RIYAD: L'Iran a repris sa campagne nocturne de drones contre l'Arabie saoudite lundi, lançant des vagues de frappes totalisant environ 63 drones hostiles jusqu'à présent, a déclaré le ministère de la Défense.

Le porte-parole du ministère, le général de division Turki Al-Maliki, a annoncé les attaques dans une série de messages sur X à partir de 2 h 22, heure locale, précisant que tous les drones - visant la province orientale et Riyad - avaient été interceptés et détruits.

Les frappes ont eu lieu quelques heures après que l'ambassadeur d'Iran en Arabie saoudite, Alireza Enayati, a cherché à détourner la responsabilité de Téhéran, en diffusant un avis attribué au commandement militaire iranien affirmant que "l'ennemi" déployait des drones déguisés en drones Shahed de fabrication iranienne sous le nom de "drone Lucas".

Ce nouveau barrage a porté à plus de 230 le nombre de drones interceptés dans le Royaume.

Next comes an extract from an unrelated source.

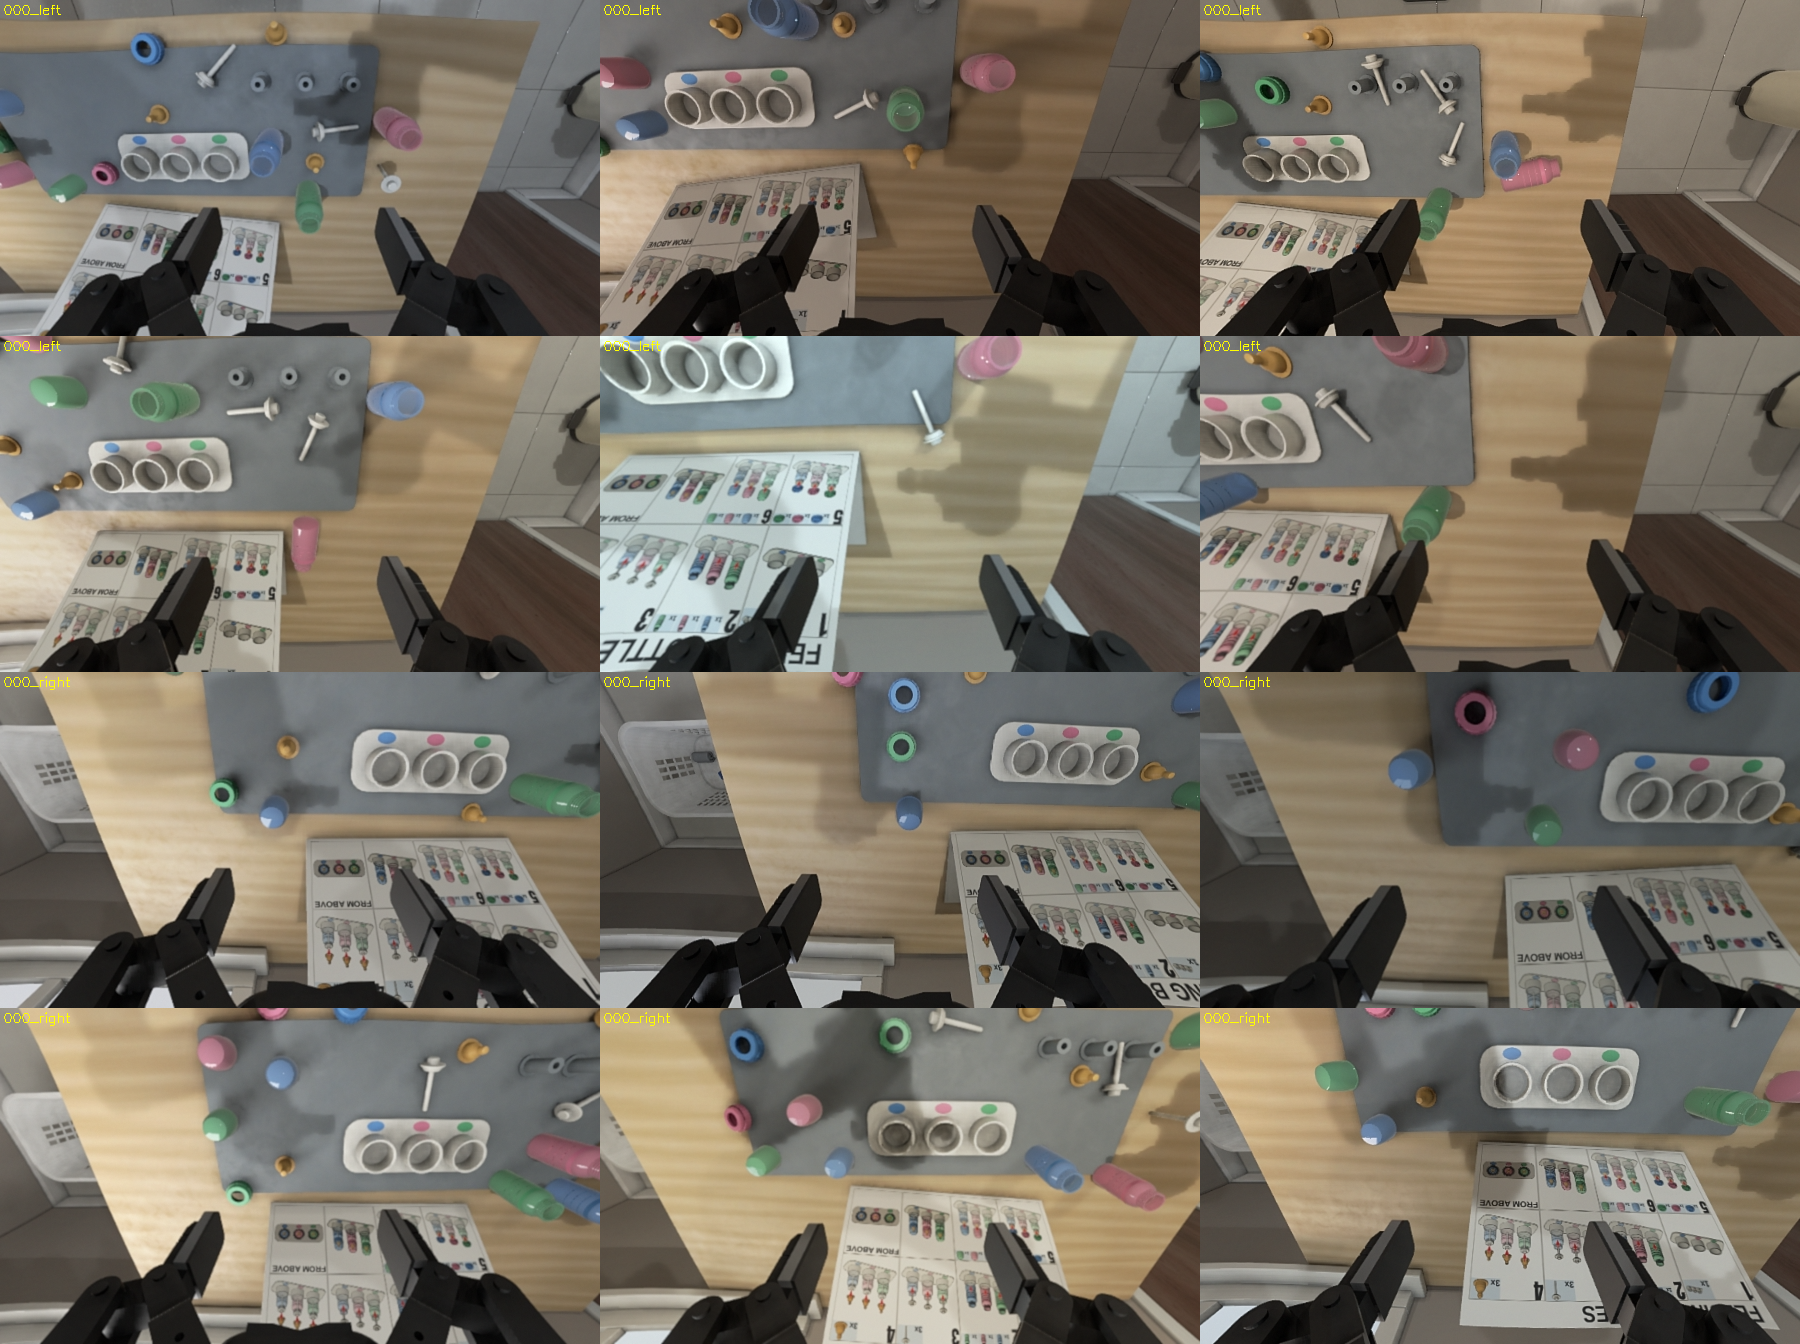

Un décompte des postes du ministère de la défense a également montré que plus de 30 missiles avaient été abattus.

Les frappes iraniennes ont suivi un schéma d'attaques nocturnes entrecoupées d'accalmies diurnes.

Les États voisins du Golfe ont fait état d'un bilan plus lourd : Bahreïn a déclaré avoir intercepté à lui seul 125 missiles et 203 drones, les attaques ayant fait deux morts dans ce pays et 24 autres dans la région.

Les Émirats arabes unis ont déclaré avoir intercepté 294 missiles balistiques, 15 missiles de croisière et 1 600 drones, faisant six morts.

Le bureau des médias de Dubaï a déclaré lundi que les équipes de la défense civile avaient réussi à circonscrire un incendie résultant de l'impact d'un drone sur l'un des réservoirs de carburant à proximité de l'aéroport international de Dubaï.  Les opérations à l'aéroport ont été temporairement suspendues.